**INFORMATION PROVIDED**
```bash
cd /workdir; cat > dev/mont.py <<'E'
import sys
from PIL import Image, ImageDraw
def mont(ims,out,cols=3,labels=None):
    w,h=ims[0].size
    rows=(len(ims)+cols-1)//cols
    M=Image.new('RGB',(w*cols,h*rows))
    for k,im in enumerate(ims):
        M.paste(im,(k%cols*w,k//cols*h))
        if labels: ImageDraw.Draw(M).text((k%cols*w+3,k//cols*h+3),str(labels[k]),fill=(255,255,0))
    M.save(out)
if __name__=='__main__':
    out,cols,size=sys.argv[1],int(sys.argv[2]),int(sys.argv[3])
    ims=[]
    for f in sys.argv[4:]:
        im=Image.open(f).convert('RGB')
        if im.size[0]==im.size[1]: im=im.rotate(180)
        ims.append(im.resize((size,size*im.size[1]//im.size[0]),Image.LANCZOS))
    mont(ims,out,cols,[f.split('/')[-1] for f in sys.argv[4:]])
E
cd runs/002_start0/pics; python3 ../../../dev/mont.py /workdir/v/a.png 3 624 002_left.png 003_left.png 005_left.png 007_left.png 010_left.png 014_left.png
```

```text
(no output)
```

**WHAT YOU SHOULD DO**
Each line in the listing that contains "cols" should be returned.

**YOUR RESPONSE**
def mont(ims,out,cols=3,labels=None):
    rows=(len(ims)+cols-1)//cols
    M=Image.new('RGB',(w*cols,h*rows))
        M.paste(im,(k%cols*w,k//cols*h))
        if labels: ImageDraw.Draw(M).text((k%cols*w+3,k//cols*h+3),str(labels[k]),fill=(255,255,0))
    out,cols,size=sys.argv[1],int(sys.argv[2]),int(sys.argv[3])
    mont(ims,out,cols,[f.split('/')[-1] for f in sys.argv[4:]])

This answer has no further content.